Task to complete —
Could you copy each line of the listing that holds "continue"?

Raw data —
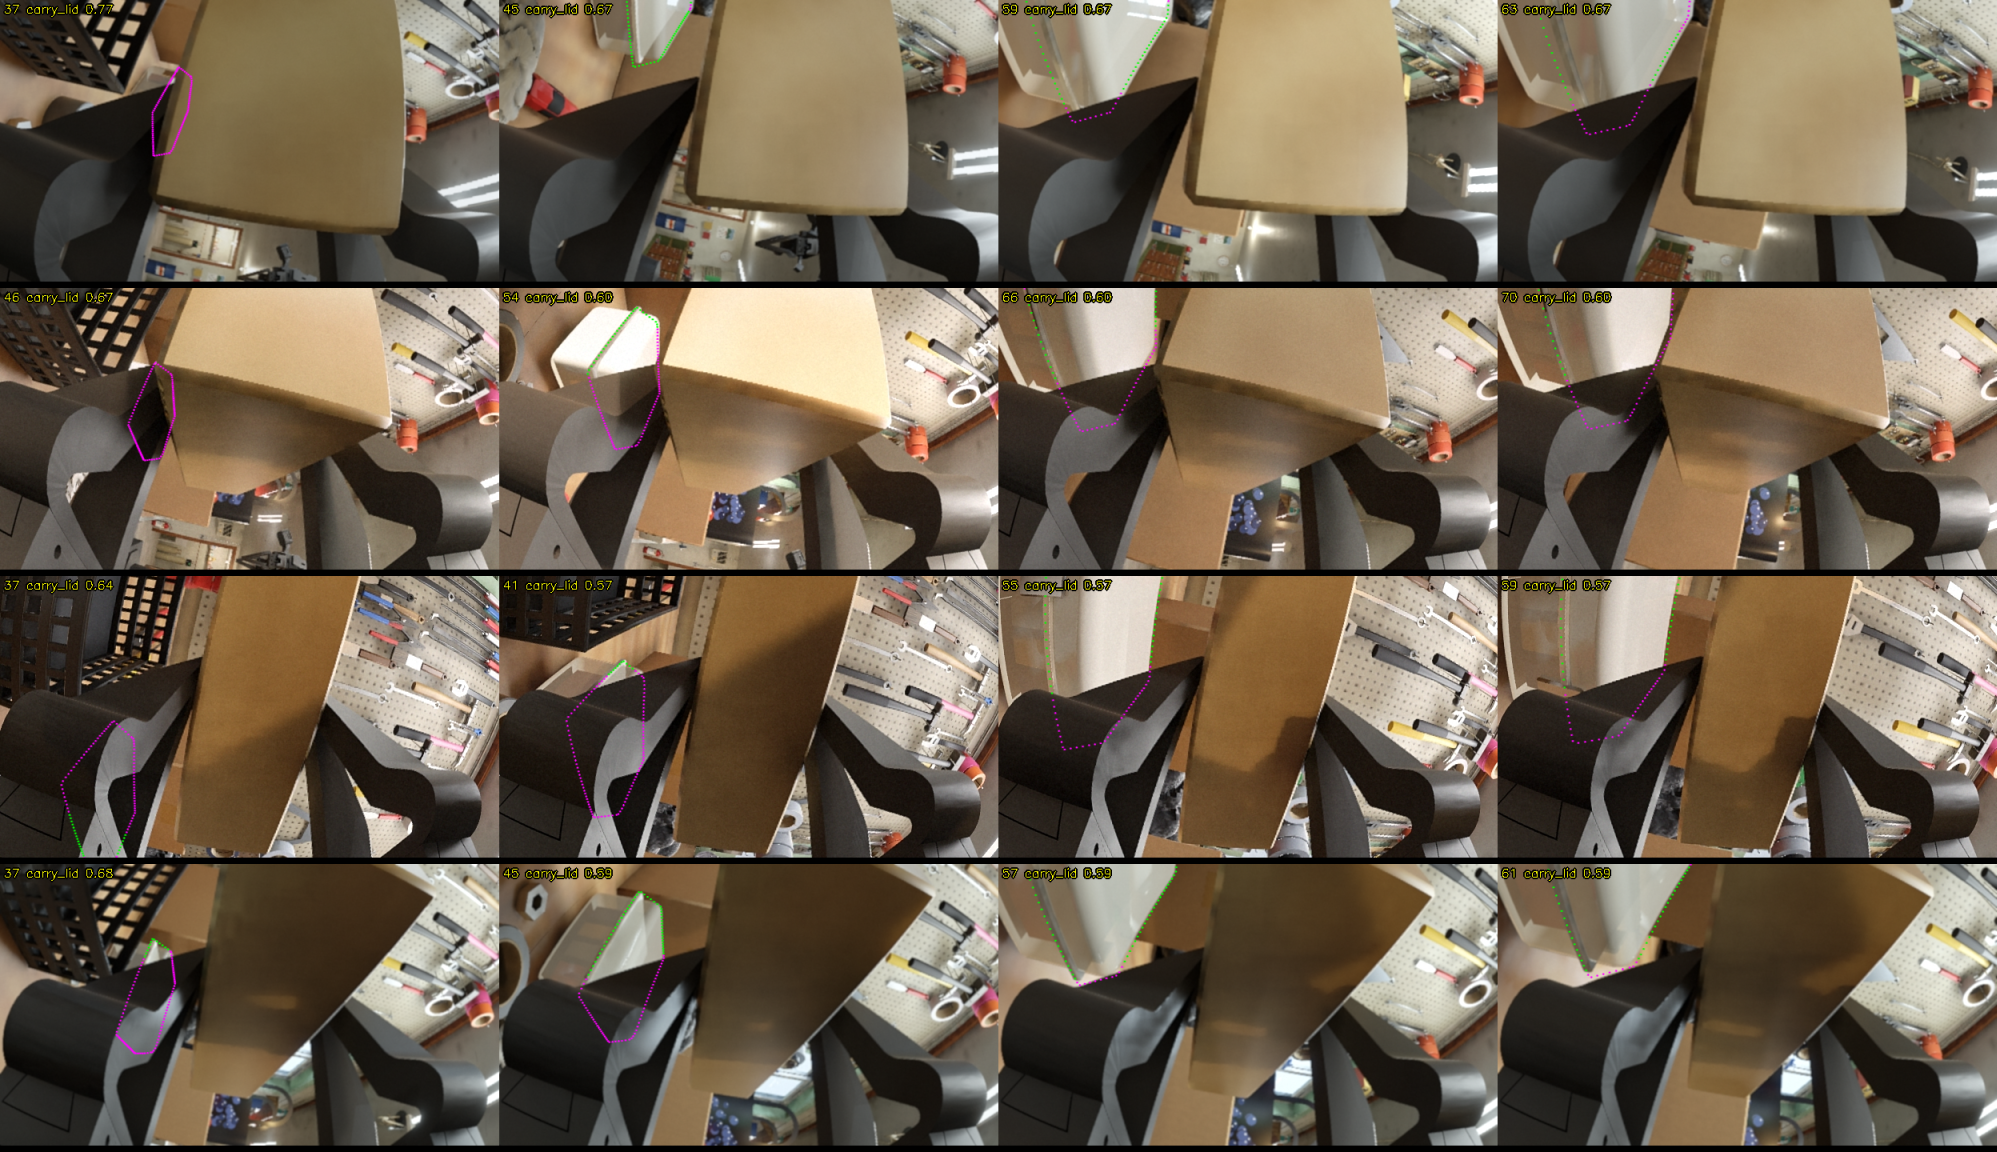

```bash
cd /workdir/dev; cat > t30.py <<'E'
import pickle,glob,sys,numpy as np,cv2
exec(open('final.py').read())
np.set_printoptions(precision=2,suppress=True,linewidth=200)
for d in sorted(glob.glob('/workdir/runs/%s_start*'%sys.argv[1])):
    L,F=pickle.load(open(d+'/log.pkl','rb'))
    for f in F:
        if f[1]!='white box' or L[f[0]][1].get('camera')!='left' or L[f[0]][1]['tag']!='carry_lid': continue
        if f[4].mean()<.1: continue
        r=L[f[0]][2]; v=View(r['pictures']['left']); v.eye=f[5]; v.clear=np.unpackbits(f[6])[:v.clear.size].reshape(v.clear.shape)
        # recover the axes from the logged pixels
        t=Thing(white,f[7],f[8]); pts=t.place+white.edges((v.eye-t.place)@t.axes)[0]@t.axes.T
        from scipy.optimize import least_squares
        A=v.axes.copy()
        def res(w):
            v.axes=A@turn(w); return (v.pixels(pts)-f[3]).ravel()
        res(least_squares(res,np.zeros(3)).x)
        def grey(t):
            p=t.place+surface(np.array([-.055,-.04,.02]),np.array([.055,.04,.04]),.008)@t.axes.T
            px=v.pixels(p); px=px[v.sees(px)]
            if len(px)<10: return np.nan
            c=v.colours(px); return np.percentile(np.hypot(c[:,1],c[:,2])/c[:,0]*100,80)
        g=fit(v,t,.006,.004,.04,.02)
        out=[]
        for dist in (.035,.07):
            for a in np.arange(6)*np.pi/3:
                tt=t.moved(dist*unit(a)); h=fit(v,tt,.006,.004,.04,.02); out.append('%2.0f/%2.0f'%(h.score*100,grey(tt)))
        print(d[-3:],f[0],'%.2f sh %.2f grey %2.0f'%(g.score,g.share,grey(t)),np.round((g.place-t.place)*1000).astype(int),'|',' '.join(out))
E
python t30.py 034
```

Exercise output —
        if f[1]!='white box' or L[f[0]][1].get('camera')!='left' or L[f[0]][1]['tag']!='carry_lid': continue
        if f[4].mean()<.1: continue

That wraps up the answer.